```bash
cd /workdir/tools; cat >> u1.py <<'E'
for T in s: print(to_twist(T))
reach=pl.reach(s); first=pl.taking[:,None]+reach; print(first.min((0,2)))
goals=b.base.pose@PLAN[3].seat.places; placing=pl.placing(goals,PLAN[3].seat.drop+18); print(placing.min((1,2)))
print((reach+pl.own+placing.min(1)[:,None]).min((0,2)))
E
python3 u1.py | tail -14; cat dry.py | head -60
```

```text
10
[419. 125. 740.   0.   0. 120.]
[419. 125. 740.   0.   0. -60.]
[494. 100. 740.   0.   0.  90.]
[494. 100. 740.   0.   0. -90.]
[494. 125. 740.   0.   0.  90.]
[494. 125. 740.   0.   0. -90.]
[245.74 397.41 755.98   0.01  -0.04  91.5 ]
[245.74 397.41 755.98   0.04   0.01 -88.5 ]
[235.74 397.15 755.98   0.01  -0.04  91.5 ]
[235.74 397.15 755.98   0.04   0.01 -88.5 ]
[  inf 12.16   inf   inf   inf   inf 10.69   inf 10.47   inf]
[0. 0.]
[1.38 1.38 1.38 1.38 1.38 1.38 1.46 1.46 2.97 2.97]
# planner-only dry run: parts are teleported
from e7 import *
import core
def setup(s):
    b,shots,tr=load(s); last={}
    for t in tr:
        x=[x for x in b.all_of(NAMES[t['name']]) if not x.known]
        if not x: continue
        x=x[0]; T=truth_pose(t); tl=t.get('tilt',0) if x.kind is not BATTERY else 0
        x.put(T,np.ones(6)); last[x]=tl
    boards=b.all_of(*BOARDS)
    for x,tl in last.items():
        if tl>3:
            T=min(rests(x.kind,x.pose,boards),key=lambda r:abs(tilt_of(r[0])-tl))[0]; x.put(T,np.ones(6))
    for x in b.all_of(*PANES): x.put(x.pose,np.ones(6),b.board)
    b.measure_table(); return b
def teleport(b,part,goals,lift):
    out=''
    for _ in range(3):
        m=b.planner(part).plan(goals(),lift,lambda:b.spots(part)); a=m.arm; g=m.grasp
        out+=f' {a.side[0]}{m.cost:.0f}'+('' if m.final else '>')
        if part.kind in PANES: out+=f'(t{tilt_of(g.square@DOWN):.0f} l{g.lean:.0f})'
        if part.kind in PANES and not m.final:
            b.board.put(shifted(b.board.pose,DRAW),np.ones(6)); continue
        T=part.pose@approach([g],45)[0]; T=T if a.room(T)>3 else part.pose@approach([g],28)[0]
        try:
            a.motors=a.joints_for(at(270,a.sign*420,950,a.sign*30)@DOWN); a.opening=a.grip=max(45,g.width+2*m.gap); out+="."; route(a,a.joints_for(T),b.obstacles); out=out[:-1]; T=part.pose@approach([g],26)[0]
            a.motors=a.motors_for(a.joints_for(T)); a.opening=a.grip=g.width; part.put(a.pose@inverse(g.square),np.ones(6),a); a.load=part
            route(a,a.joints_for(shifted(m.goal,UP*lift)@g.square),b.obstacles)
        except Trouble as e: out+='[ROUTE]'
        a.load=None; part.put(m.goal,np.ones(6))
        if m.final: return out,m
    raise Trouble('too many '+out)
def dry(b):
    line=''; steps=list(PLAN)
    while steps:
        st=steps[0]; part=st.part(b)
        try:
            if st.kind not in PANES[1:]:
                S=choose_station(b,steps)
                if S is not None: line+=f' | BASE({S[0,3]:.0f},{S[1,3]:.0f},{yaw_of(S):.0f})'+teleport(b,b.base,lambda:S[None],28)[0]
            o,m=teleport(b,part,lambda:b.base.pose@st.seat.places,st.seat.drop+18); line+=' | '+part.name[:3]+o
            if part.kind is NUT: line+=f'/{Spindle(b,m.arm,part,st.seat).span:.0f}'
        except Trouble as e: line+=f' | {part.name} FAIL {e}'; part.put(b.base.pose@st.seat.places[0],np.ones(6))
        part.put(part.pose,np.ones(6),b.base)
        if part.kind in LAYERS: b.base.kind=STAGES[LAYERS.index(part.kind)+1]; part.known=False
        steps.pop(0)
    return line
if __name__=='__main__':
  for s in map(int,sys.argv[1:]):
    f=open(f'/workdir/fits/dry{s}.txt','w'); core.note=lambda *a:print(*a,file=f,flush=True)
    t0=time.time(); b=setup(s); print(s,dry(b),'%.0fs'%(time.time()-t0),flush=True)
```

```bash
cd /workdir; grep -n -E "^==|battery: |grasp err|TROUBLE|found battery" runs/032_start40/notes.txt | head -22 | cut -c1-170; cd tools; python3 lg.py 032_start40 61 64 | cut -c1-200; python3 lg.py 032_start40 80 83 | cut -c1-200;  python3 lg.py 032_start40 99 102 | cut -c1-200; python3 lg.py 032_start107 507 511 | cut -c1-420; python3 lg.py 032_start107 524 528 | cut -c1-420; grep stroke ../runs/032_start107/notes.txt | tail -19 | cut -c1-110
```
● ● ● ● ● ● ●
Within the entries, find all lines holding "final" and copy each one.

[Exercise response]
        out+=f' {a.side[0]}{m.cost:.0f}'+('' if m.final else '>')
        if part.kind in PANES and not m.final:
        if m.final: return out,m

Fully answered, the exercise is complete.